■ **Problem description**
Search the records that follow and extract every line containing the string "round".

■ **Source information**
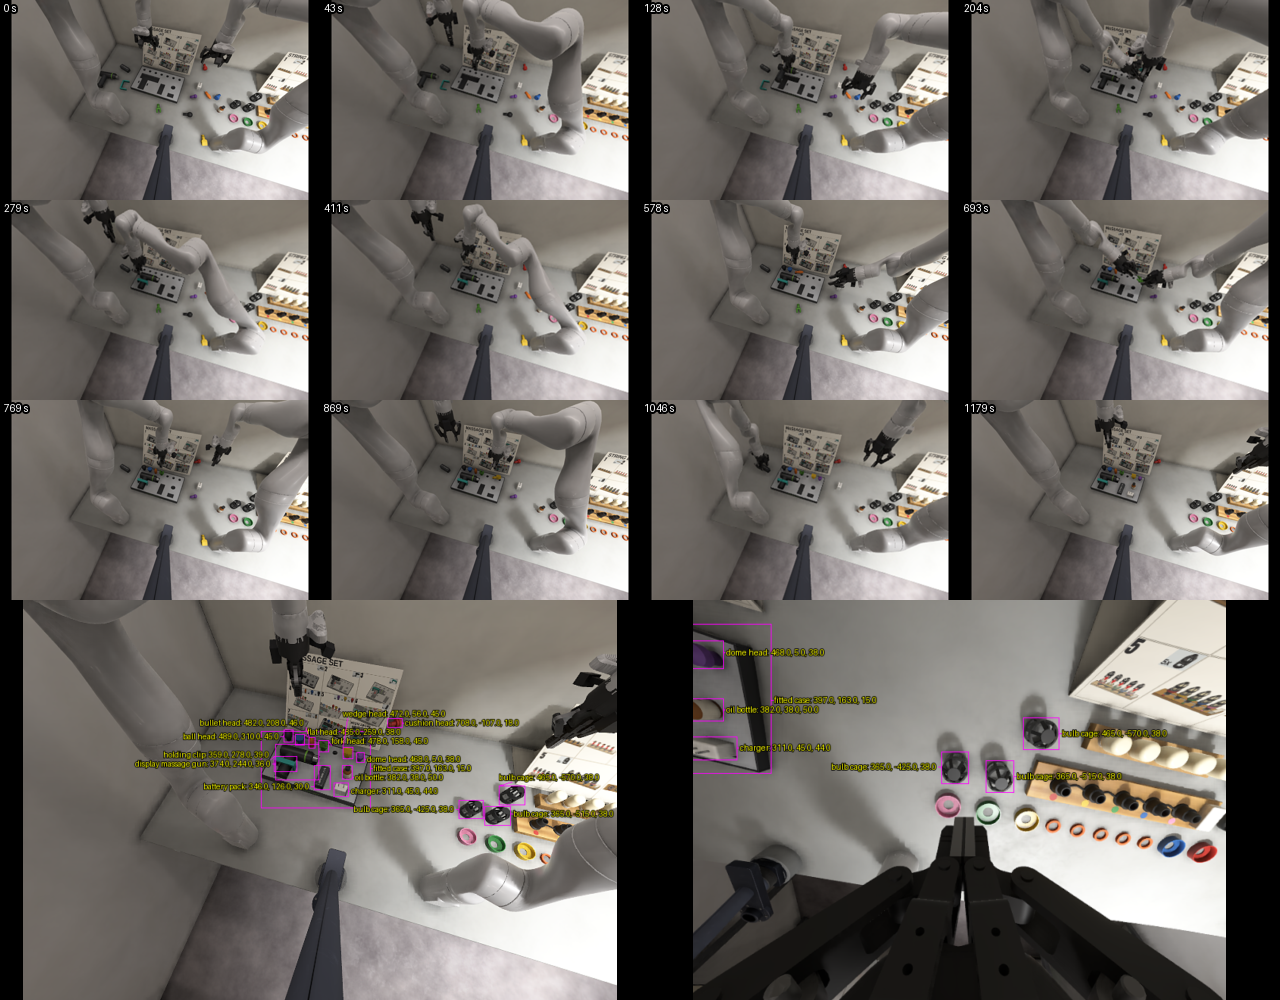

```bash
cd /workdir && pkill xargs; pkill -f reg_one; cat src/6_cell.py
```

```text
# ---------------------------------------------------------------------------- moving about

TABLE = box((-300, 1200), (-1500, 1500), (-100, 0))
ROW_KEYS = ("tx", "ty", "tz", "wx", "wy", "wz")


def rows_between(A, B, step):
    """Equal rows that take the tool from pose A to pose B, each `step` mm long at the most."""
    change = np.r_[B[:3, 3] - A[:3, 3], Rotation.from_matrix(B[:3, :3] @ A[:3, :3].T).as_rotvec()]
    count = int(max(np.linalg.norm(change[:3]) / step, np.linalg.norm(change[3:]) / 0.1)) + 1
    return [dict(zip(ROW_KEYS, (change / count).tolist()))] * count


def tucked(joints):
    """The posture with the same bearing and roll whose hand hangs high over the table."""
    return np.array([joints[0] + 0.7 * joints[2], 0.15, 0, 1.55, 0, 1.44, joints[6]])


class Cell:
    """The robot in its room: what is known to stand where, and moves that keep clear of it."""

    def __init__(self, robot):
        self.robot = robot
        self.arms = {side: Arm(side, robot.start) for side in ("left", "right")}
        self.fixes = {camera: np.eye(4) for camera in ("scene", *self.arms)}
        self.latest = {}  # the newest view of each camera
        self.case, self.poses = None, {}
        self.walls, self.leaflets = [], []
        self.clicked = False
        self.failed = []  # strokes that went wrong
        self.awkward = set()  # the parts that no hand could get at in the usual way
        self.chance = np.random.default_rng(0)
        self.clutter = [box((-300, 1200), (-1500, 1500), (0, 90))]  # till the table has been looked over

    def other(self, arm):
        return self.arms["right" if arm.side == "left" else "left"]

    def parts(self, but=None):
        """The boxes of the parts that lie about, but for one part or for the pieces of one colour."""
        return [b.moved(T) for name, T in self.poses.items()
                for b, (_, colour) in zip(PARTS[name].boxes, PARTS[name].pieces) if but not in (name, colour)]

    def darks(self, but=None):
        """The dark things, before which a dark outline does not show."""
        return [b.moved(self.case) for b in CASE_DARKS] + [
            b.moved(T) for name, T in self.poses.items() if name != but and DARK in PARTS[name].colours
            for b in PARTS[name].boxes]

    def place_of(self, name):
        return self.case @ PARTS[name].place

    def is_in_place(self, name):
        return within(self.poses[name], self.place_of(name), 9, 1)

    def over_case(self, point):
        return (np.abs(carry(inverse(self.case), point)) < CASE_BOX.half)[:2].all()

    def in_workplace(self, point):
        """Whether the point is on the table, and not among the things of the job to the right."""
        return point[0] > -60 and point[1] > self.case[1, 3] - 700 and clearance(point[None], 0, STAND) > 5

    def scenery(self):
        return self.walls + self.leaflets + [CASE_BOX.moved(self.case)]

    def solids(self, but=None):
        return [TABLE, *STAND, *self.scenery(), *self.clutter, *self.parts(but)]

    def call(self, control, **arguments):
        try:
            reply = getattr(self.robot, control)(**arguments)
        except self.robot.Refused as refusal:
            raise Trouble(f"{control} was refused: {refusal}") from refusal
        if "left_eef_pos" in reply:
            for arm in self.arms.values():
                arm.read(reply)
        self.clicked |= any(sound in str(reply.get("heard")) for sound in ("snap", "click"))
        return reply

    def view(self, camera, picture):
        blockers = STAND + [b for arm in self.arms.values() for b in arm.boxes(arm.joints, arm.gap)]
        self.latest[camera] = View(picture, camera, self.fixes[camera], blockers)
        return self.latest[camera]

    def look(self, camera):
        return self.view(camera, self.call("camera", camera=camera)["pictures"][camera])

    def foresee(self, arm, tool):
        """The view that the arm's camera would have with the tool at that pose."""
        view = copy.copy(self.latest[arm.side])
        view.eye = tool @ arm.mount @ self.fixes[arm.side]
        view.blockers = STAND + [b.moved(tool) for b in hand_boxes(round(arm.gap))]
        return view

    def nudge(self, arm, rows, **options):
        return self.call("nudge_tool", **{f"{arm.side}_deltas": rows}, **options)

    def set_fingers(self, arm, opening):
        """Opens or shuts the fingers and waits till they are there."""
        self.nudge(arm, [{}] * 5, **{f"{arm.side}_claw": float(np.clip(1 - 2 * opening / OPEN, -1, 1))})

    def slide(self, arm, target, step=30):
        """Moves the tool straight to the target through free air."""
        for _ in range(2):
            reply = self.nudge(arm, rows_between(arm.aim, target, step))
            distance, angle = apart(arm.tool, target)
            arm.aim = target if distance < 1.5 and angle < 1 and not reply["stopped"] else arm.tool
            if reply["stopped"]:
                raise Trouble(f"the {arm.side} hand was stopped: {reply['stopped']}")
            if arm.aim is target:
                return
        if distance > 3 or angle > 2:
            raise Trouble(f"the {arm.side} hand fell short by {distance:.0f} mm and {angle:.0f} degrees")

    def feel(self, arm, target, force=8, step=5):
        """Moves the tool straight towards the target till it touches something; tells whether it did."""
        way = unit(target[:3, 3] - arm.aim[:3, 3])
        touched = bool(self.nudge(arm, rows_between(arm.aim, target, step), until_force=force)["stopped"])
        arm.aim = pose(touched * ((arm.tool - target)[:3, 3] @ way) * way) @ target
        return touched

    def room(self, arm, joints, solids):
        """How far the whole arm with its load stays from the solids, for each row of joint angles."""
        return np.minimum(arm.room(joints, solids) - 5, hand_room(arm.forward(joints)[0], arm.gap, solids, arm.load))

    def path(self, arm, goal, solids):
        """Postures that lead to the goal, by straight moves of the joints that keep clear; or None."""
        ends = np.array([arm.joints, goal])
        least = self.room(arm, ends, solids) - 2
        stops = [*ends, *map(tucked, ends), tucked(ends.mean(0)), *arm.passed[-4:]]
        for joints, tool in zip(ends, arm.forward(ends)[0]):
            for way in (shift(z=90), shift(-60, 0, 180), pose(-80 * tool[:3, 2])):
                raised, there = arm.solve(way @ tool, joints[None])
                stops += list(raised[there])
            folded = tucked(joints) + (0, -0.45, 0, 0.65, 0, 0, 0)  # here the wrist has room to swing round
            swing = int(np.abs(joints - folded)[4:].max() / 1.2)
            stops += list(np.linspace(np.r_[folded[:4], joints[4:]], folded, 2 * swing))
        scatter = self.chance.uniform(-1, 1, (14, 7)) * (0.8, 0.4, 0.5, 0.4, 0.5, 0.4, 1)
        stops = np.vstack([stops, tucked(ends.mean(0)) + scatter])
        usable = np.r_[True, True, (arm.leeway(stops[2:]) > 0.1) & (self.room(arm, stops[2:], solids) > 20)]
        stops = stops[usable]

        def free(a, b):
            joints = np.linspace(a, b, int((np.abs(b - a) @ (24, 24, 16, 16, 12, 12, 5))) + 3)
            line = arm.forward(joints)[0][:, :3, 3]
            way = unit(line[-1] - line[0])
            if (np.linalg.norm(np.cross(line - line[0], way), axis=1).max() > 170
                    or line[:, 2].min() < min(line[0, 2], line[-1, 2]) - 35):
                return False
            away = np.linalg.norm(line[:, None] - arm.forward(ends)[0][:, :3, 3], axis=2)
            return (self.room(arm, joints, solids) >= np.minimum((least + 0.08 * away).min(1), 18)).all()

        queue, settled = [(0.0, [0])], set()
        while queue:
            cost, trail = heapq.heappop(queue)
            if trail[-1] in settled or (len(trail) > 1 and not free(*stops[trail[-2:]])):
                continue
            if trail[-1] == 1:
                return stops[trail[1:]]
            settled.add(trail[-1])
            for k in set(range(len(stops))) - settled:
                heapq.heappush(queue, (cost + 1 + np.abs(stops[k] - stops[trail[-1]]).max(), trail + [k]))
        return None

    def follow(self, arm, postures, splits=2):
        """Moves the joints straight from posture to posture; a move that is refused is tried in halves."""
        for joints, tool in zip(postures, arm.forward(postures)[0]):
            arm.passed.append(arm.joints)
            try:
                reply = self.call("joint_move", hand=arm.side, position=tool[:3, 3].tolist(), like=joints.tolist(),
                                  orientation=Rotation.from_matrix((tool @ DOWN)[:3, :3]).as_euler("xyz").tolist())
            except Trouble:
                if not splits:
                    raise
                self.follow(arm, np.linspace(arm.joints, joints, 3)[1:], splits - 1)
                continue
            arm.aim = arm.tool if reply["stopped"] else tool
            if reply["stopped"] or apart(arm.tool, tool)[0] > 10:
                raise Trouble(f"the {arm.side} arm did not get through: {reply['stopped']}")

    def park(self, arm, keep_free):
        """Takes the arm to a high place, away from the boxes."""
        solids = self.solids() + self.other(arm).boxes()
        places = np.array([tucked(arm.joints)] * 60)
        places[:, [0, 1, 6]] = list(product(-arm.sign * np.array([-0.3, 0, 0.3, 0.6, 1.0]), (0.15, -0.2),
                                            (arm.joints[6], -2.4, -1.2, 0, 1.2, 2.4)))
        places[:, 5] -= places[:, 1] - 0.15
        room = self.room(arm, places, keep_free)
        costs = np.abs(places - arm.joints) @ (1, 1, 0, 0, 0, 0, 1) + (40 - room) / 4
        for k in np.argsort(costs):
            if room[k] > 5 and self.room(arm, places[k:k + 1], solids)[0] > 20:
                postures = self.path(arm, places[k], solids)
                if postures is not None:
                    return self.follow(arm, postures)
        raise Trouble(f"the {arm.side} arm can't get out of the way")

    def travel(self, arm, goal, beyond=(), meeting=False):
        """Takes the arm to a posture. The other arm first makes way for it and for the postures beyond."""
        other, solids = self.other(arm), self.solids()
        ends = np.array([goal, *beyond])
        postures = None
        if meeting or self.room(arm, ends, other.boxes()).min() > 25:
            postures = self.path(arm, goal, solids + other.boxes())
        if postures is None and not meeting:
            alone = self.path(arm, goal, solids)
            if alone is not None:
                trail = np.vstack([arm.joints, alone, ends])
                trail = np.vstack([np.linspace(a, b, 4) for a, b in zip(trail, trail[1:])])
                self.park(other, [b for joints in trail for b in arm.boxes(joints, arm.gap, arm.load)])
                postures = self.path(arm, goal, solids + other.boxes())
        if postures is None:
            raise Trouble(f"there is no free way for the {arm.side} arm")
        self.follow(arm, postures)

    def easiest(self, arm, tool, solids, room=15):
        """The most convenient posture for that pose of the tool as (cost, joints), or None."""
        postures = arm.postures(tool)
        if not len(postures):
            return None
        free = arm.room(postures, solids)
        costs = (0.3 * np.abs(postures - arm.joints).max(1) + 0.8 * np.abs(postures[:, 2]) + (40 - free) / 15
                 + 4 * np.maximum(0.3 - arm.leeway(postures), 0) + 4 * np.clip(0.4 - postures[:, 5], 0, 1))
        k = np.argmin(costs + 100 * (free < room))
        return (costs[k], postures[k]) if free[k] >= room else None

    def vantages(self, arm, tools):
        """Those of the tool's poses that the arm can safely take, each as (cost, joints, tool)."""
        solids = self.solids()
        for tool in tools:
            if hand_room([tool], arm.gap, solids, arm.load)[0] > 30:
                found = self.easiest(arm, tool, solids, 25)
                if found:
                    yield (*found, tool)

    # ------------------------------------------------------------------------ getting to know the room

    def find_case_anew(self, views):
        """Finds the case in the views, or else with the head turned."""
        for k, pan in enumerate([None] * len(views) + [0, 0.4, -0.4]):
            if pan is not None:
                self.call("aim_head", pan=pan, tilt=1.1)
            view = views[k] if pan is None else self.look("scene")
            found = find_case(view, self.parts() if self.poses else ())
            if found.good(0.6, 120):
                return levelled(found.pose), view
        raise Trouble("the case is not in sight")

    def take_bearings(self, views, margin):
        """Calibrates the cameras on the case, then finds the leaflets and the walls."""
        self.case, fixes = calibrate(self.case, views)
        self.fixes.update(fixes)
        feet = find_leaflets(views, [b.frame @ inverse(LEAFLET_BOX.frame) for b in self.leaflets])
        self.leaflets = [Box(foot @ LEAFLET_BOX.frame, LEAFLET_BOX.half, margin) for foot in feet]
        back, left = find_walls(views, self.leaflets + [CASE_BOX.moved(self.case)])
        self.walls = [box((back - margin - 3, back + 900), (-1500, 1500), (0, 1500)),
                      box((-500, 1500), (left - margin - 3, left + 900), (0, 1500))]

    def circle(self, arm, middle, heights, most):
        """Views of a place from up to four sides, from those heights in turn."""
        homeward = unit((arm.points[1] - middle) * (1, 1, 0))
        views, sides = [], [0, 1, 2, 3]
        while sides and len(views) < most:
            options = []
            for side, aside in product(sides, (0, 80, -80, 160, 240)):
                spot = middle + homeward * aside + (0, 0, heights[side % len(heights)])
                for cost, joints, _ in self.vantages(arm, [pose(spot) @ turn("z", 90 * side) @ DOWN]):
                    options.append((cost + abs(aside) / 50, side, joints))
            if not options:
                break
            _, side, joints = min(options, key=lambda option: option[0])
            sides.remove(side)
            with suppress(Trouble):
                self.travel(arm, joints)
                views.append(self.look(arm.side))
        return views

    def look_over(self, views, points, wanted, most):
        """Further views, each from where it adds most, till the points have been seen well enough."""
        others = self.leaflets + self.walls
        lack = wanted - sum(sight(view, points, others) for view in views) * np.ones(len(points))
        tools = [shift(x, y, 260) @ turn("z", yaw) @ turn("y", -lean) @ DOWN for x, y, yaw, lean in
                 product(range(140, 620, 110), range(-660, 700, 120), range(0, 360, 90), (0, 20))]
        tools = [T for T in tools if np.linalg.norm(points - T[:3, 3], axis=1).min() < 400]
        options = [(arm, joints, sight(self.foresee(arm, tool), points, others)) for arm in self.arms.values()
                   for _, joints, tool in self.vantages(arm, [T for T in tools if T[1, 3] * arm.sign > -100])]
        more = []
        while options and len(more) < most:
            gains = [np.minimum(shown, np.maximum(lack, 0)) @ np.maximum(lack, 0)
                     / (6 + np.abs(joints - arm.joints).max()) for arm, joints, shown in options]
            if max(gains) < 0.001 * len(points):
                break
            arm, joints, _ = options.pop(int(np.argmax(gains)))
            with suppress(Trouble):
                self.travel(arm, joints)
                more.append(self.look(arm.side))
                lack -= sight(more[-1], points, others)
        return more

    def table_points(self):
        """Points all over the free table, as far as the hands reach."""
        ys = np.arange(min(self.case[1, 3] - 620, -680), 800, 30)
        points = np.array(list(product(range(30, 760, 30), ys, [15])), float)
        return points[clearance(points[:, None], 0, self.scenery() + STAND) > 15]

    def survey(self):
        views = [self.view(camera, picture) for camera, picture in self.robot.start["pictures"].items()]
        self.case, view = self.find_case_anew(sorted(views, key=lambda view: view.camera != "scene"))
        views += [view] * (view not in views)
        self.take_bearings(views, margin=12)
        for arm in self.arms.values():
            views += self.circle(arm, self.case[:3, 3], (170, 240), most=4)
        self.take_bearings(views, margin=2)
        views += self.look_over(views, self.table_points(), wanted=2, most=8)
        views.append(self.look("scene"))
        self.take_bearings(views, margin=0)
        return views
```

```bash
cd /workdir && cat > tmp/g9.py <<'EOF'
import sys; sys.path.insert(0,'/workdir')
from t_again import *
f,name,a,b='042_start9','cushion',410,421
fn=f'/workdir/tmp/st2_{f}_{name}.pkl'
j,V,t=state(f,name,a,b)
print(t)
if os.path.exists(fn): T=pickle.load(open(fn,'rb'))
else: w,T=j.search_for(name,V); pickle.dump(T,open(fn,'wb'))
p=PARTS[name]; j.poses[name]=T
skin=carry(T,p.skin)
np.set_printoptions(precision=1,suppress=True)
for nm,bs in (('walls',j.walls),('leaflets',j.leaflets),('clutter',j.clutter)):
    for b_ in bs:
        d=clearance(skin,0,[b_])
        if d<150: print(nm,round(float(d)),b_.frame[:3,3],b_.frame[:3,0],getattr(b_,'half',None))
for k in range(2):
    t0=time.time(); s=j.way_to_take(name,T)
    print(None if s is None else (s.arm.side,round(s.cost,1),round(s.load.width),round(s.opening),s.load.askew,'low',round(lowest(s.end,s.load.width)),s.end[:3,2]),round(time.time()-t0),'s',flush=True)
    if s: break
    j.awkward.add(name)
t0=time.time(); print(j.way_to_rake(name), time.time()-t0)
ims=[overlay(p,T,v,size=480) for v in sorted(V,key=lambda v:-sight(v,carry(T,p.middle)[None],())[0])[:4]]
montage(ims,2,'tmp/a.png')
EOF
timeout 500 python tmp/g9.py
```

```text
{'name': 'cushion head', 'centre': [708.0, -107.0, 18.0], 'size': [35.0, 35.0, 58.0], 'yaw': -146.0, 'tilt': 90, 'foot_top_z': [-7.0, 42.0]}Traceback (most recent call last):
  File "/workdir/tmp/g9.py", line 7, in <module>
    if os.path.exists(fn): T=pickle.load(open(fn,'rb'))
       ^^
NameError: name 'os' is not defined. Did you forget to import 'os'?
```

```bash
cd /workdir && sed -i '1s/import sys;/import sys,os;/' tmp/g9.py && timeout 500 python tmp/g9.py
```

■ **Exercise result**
        view.blockers = STAND + [b.moved(tool) for b in hand_boxes(round(arm.gap))]
            folded = tucked(joints) + (0, -0.45, 0, 0.65, 0, 0, 0)  # here the wrist has room to swing round
        if d<150: print(nm,round(float(d)),b_.frame[:3,3],b_.frame[:3,0],getattr(b_,'half',None))
    print(None if s is None else (s.arm.side,round(s.cost,1),round(s.load.width),round(s.opening),s.load.askew,'low',round(lowest(s.end,s.load.width)),s.end[:3,2]),round(time.time()-t0),'s',flush=True)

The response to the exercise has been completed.